I often tell my students that the most important conversations happen at tables. It’s where we help our kids with math homework and where we catch up with friends over coffee. It’s where we try new recipes and pass plates of old favorites. We sit at tables and pass plates; we recount breakups and play the You Remember That Time game; we linger long after the bottles are empty and the plates are too. We need food to live, yes, but most animals do. It’s the way we eat food that makes us human. Food is what we make for the people we love, and then, hopefully, we sit and eat it with them.

The writers in this issue of Wraparound South understand how food works, and what it means. Yes, lots of the food is southern: catfish and sugar and biscuits and Tabasco. Some is from other lands. Regardless of origin, the foods in these poems and essays and stories are forged in cast iron. The issue’s food is purchased at Circle Ks and waiting patiently in restaurant windows and ordered from room service far from home.
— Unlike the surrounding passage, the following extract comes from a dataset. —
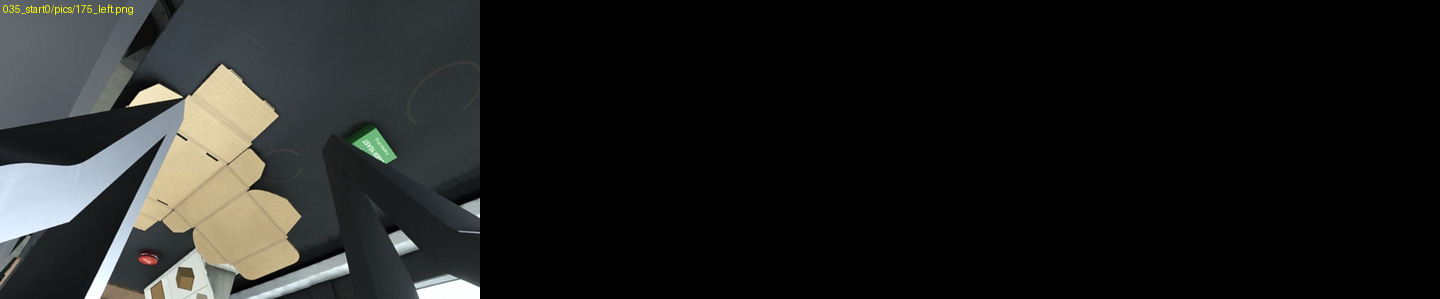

And food is how these authors tell us things about dementia, and the people they love, and the homes that they can’t go back to ever again.

Not all of my favorite food memories are from my kitchen table. I think of the stone crab claws I smashed on a picnic table somewhere in the Everglades; a duck quesadilla from a food truck in Los Angeles; the barbeque that my family ate weekly when we moved from Ohio to South Carolina. But the essential humanness of making and eating and remembering that food endures. I hope this issue does too.